The long period of time (over four years) covered by this novel, the close linkage with the political events of the day, and the optimistic ending have all been criticized on artistic, if not political, grounds. It has been suggested that Autumn Quail represents a response on Mahfouz’s part to critical reactions (including presumably those of “the official cultural sector” of which he himself was a part) to the subtly negative commentary on the Revolution to be found in Al-Liss wal-Kilab (The Thief and the Dogs, 1961), the first novel in the series of works published in the 1960s. In the latter work, a man who has been “framed” is released from prison and vows vengeance on his wife and her lover, who have tricked him. In trying to kill them, he mistakenly kills two other people and is then hunted (or hounded) down by the police as a homicidal maniac, meeting his death in a cemetery as the police dogs chase after him. Autumn Quail certainly represents—at least in the implications of its ending—a more “upbeat” view of Egyptian society than that. I would not wish to imply that Mahfouz felt himself to be under the same constraints as Dimitri Shostakovich, who prefaced his Fifth Symphony with the phrase “an artist’s response to just criticism” in the wake of his ostracism from Russian cultural life (in turn a reaction to his Fourth Symphony). However, one may legitimately wonder whether the general intellectual atmosphere in Egypt during the early 1960s—a period about which many details concerning assaults on civil liberties have only recently come to light—did not suggest to Mahfouz that a retrospect with positive contemporary implications might be at least apropos.

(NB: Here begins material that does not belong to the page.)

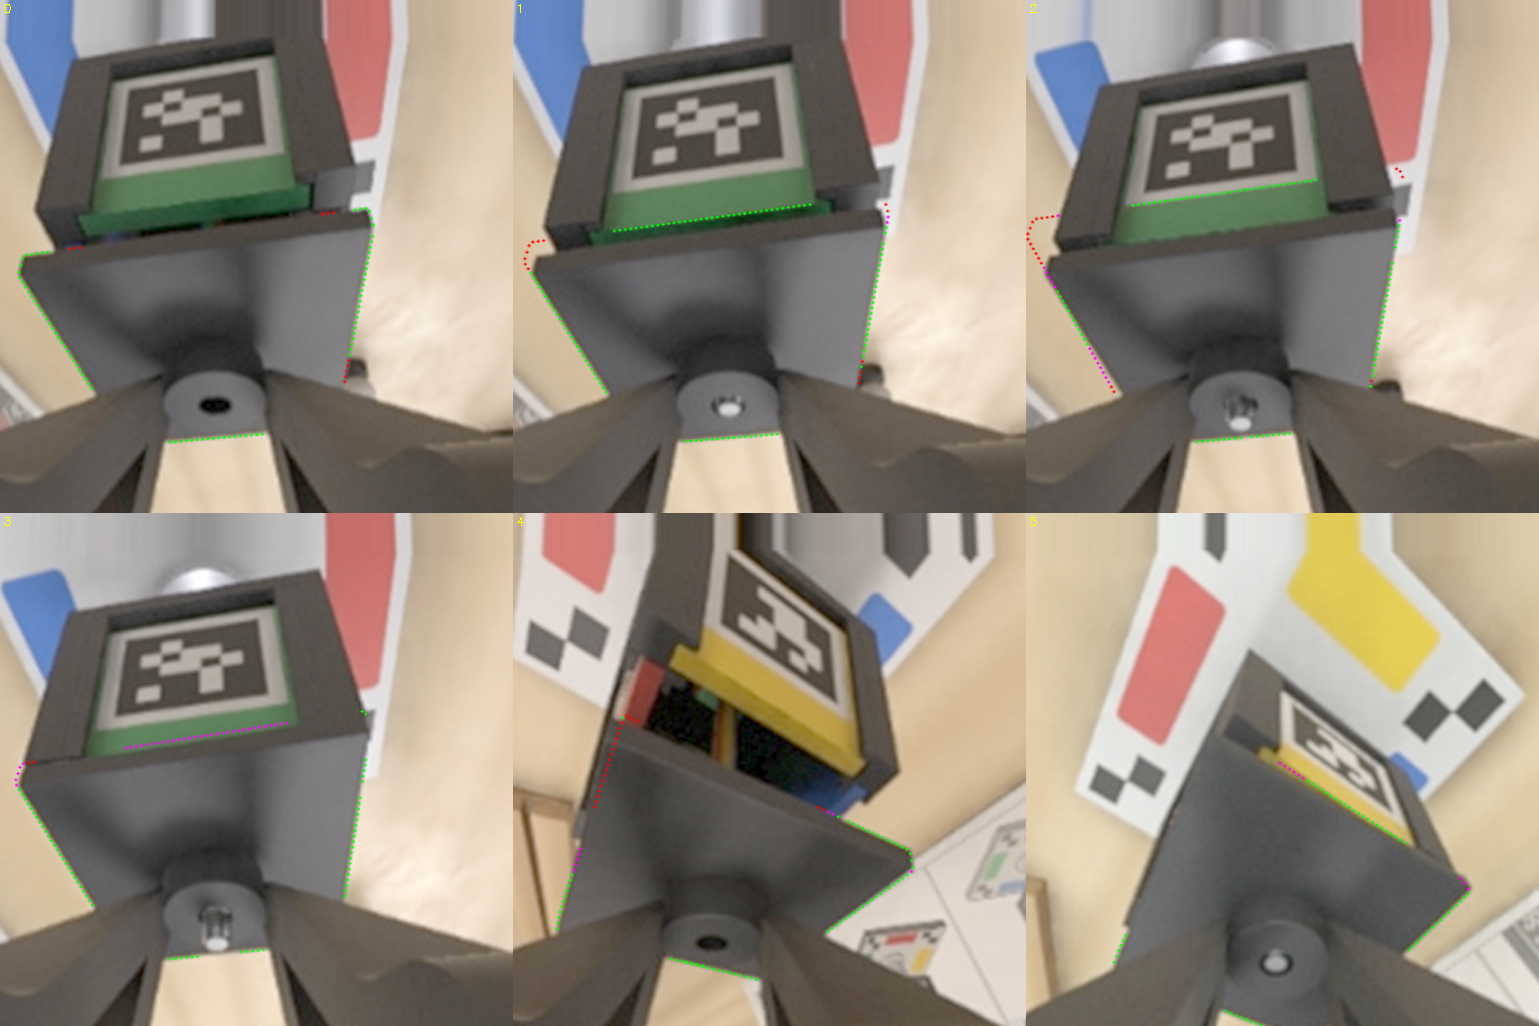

  Whatever the artistic and societal motivations may have been in writing Autumn Quail, Mahfouz decided to trace within a novelistic framework the relationship of past and present within the Egyptian Revolution and the possibilities of cooperation, or perhaps coexistence, in the future. It has to be admitted that the novel’s narrative suffers from the extended time period. Bearing in mind Isa’s frequent travel back and forth between Cairo and Alexandria, the links of time and place seem to be extended beyond endurance in a comparatively short novel (compared, for example, with The Trilogy, a huge societal canvas in which these two aspects can be more expansively and successfully managed).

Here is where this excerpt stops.